Really interesting video which is well worth watching

I would hardly say he shredded the competition, given that he also made a video about how janky MuseScore 3 was, and then was given the opportunity to fix it… and did. And he included a pisstake about MuseScore in the bit which included a pisstake of Dorico, Sibelius and Finale.

As for his design; actually I think he more than most has a history of producing excellent design. His Leland font is superb, if you read his design thoughts about Audacity they make it easier to use and understand, and MuseScore 4 is groundbreaking in terms of open source software.

I’m a big user of open source software. I have bought precisely three pieces of software in my life not counting Windows which came with the computers I have bought.
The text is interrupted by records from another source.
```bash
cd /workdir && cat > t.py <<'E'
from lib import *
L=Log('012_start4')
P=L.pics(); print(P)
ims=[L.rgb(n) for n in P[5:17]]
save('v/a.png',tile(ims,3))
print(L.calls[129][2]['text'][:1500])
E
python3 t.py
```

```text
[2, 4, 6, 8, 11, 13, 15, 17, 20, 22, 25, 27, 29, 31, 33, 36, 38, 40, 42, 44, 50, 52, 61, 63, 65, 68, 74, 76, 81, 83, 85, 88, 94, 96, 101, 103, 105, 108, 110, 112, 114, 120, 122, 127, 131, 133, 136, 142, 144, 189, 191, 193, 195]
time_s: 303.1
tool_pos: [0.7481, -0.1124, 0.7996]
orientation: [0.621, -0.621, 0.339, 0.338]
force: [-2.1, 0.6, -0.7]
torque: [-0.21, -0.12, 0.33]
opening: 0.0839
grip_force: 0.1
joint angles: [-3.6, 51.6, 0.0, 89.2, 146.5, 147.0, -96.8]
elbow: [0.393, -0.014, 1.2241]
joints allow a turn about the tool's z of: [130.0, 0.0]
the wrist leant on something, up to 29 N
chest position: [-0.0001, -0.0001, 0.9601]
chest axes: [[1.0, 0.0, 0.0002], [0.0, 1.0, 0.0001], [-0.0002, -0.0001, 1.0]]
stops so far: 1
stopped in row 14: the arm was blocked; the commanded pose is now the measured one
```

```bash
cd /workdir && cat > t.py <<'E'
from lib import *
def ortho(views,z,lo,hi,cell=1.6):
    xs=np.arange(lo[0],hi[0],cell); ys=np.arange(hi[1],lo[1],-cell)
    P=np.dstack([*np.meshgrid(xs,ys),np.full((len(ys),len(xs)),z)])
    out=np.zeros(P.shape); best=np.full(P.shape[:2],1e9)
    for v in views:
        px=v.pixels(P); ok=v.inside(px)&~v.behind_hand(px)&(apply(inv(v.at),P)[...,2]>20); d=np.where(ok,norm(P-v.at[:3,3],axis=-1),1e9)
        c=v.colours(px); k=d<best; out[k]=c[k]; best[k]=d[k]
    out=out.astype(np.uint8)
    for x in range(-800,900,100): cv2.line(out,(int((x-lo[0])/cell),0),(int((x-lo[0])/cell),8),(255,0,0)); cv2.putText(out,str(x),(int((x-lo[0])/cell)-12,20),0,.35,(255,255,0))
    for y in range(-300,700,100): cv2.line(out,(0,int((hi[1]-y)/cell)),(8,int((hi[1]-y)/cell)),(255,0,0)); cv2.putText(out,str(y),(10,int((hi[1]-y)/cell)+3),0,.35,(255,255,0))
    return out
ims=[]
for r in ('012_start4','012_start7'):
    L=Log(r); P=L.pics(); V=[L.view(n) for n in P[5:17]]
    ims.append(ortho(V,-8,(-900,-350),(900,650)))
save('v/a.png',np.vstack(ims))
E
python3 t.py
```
They are Sibelius 6, because it was the best piece of software available at the time (and my Dad taught the Finn brothers Physics and approved of them), Dorico because Sibelius 7/8 was an unintuative disaster area which used icons from the Encarta Encyclopaedia from 1992, and Dorico was much, much better, and DesignaKnit, because it was the only practical solution at the time.

I love things like FreeCad and LibreOffice, but you universally have to put up with nonsense that you wouldn’t have to with proprietary software because it is basically designed by committee.

MuseScore (at least version 4, and to an extent 3.6) looks, feels and acts like a piece of proper high end scoring software - certainly 4 has been much better than Sib 8 or Finale ever since I started playing with the alpha release, and it is free. Utterly, GPL licenced, for ever and ever and ever, free. Can you name even one piece of GPL software which comes even the tiniest bit close to the standard of MuseScore 4? I very much doubt it.

So yeah, I do rate Keary’s design. I’d say him and Daniel’s Making Notes blog are the two most impressive pieces of notation design philosophy I have come across.

Interestingly, the MuseScore forum folks tend not to get snotty about the Dorico team, or call him “Daniel S**tbury” or any other nonsense. Some are annoying in other ways of course, but ad hominem attacks are rarer.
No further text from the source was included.